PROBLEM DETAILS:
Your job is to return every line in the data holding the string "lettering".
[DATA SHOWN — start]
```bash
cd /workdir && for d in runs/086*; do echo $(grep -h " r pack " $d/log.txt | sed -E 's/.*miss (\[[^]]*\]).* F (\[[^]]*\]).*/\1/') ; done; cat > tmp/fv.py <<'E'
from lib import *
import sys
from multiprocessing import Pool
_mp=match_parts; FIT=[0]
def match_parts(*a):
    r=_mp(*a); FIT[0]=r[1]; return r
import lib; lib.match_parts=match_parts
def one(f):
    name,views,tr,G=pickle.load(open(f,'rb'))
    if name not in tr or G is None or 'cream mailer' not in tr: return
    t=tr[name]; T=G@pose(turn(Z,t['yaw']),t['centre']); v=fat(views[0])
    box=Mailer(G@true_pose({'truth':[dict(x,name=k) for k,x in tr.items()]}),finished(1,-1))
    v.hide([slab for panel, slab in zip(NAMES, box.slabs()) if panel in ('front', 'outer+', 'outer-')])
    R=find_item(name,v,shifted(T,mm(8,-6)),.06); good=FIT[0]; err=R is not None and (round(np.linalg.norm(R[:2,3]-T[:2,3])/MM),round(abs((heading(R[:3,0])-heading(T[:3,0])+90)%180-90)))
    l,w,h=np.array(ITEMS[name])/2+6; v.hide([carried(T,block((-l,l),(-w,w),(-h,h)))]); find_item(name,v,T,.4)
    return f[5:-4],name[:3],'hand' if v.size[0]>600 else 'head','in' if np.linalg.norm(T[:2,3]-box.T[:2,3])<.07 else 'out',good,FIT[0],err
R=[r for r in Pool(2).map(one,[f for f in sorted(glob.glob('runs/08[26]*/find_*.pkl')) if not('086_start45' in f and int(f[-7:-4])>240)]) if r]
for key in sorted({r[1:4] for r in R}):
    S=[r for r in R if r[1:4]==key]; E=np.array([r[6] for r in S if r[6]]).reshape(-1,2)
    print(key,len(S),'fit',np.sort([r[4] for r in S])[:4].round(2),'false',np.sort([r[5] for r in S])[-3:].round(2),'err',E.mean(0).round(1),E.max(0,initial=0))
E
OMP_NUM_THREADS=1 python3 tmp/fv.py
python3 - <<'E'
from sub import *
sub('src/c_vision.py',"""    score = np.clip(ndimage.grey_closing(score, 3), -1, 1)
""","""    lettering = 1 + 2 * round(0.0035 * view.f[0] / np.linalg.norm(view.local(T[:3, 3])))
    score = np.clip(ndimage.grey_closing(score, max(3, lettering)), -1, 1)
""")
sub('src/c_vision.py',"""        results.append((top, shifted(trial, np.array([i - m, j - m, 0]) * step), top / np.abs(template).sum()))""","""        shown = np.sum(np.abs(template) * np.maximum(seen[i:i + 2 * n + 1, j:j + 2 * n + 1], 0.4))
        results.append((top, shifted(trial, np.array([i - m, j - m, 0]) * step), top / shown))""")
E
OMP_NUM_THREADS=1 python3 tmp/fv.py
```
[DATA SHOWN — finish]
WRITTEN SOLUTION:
""","""    lettering = 1 + 2 * round(0.0035 * view.f[0] / np.linalg.norm(view.local(T[:3, 3])))
    score = np.clip(ndimage.grey_closing(score, max(3, lettering)), -1, 1)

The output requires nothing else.